Antonio Galloni didn’t always have his sights set on becoming a wine critic. As a student at Berklee Music School in Boston, he thought he might make a career as a jazz guitarist. A few years later, he studied opera and conducting in Milan, Italy.
“I had this experience of being the best guitar player for miles around in Sarasota, Florida, where I grew up. But then you go to a big-city music school, and you are like an ant,” Galloni told Observer recently.
His musical career may not have turned out the way he imagined, but Galloni says the lessons he learned studying opera taught him about the struggle and sweet success of getting a group to work in concert with one another—essentially, team building. Now, it’s a skill he’s making good use of as the founder of Vinous, an online wine review site that has hundreds of thousands of readers in 100 countries. “Today, I’m conducting wine writers,” he said.
Galloni actually started his first publication while in grad school at MIT. It was a newsletter he distributed called The Piedmont Report, and it’s what captured the eye of Robert Parker, founder of The Wine Advocate who is credited with inventing the 100 point rating scale used all over the world today. Parker offered him a position, and Galloni joined the Advocate.
But around 2013, Galloni was starting to feel there was something seriously lacking in the wine reviewing business. There weren’t new voices coming to the fore, and little was online. “You [had] incumbents like Wine Spectator and Robert Parker, but they were founded in the seventies,” said Galloni. “Since then, there hasn’t been a major diversified publication. My goal was to create a roster of the crème de la crème in the industry, putting together a team of trusted, experienced voices that people can rely on.” So he sought out these voices and put them online, cashing in on $304 billion global industry that was failing to keep up in the digital space. Capitalizing on that idea, three years later Galloni acquired Delectable user-based rating app. Integrating his critics’ opinions into the platform, it’s now one of the prime places wine lovers go to keep track of their own wine ratings, read the reviews of others, and hear from experts in the industry.

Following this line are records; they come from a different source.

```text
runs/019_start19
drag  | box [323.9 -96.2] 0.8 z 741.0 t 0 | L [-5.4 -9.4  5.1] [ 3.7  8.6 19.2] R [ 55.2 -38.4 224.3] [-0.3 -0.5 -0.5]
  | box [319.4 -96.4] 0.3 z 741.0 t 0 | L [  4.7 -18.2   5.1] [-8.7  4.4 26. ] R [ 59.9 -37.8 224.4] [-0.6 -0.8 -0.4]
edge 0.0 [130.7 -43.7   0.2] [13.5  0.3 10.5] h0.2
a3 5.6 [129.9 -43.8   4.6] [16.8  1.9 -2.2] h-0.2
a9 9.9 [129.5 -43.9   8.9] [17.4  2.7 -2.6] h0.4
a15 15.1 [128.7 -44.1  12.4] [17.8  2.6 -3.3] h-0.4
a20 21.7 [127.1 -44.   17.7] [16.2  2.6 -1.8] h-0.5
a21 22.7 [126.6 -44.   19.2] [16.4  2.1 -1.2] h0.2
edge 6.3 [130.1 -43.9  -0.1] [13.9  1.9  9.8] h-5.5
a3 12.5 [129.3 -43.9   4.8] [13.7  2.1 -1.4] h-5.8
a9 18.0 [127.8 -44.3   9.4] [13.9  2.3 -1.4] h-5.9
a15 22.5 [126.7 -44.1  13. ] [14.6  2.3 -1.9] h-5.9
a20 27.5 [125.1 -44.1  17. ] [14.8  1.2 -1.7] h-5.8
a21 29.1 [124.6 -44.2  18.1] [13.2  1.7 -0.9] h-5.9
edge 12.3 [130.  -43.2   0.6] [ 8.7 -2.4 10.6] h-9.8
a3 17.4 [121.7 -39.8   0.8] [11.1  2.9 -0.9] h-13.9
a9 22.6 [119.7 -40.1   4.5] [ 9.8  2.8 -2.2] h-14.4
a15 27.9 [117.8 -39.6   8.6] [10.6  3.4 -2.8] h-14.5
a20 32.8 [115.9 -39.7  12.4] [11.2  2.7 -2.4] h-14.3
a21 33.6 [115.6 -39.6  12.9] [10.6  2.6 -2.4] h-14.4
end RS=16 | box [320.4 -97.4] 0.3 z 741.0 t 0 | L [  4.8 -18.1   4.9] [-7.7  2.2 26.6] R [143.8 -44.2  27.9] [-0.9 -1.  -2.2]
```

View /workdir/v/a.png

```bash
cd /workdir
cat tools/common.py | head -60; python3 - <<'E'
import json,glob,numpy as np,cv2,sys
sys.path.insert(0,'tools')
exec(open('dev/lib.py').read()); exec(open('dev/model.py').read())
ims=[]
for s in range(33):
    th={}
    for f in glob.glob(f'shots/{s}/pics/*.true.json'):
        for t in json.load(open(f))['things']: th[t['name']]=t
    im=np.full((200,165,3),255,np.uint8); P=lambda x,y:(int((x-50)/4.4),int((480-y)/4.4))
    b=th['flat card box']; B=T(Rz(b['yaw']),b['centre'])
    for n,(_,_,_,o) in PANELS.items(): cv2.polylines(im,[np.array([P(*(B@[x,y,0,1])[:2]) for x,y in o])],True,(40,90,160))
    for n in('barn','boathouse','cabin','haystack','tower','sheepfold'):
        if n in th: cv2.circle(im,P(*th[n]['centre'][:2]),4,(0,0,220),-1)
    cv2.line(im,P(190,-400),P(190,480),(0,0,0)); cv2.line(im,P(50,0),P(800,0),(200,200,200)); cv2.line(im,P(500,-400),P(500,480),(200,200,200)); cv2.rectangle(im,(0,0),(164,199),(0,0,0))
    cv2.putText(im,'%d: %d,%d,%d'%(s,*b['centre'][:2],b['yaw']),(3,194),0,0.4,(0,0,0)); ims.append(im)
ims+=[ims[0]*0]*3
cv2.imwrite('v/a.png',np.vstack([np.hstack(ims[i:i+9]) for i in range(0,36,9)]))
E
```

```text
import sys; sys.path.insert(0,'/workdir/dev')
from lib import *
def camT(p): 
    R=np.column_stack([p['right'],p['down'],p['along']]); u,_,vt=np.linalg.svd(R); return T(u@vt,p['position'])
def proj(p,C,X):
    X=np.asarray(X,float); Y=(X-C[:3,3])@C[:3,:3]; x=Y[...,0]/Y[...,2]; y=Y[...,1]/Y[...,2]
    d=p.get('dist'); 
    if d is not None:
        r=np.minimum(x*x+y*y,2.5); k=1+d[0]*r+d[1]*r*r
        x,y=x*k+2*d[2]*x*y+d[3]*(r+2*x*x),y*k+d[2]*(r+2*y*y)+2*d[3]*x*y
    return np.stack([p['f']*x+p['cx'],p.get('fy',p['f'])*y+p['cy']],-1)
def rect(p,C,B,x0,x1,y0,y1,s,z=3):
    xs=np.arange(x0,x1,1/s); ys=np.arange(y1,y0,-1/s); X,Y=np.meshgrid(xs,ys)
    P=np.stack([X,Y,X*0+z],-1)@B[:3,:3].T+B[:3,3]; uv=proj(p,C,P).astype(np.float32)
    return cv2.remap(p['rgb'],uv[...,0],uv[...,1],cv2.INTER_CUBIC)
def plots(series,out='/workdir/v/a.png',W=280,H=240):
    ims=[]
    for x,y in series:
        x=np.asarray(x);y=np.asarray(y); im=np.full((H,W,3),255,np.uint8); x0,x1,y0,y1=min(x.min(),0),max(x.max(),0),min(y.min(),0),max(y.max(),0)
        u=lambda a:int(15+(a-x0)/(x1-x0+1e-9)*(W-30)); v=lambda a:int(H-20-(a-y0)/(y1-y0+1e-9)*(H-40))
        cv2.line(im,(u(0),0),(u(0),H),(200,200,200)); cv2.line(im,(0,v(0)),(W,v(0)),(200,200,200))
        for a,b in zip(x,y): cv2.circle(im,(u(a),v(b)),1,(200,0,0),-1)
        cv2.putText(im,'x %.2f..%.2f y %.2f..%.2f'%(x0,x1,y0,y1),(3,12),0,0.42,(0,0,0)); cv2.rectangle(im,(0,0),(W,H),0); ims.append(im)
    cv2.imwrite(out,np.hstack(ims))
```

And experts they are indeed. Leaving The Wine Advocate—where it was presumed he would step into the shoes of Parker—Galloni drew on his connections to assemble a team that includes Steve Tanzer, the author of The WineAccess Buyer’s Guide; Neal Martin, who was a lead reviewer at The Wine Advocate; Josh Raynolds, former assistant editor of International Wine Cellar; Ian D’Agata, who has been an award-winning wine writer for 25 years and David Schildknecht, a former feature writer and columnist to Wine & Spirits. Galloni may not have ended up as the opera heavyweight he once hoped he would be, but with Vinous, he’s arguably become a celebrity conductor in this sphere.
Now with 7 million user reviews, Delectable might be most familiar to you from the kiosks popping up in Whole Foods 365 stores around the country, where you can scan the label of any wine sold in the store and read user reviews. For Galloni, this partnership represents a big step towards achieving what he was trying to do in setting out on his own: making information about wine more readily accessible to the public.
“Vinous is really meant for a modern-day audience that reads things on smartphones and iPads,” he says. “Our goal is to be a cutting-edge, leading media company coupled with technology, because technology is the biggest change between now and the Robert Parker era.”
After all, it can be seen as a somewhat impenetrable area of knowledge to break into for the initiated. A curious teen, Galloni remembers spending long hours looking at the wine labels on the bottle his parents would bring home every night. (They owned a wine and food shop selling mostly Italian and French labels, and viewed it as an essential part of an evening meal.)
“There was something about those beautiful old wine labels, the aesthetic,” he said. But he wanted to know more than what was just on the label. “Every bottle is like an onion; you just peel it back. I like that part of it, the stories behind the wines.” Galloni wanted that to be something everyone could enjoy, not just someone who had parents, or an elite community, to educate them.
“What I want to do is talk to every single person in the world who has an interest in wine. Technology has not only allowed people to connect more with wines they might like but has improved the quality of winemaking itself. There have never been more high-quality wines available,” Galloni said.
And the only downside of this plethora is that the options continue to grow. So Vinous and Delectable are growing with this industry, continuing to break it down for users in easy to understand interfaces.
“We have an opportunity to talk to every person out there who wants a bottle of wine,” he says. “They may just want to find a great $12 Chianti for Monday night dinner, or they could be looking for a special wine to commemorate a milestone. Bridging those worlds between professional reviews and social media user content has never been done before. It is really the most ambitious project in wine.”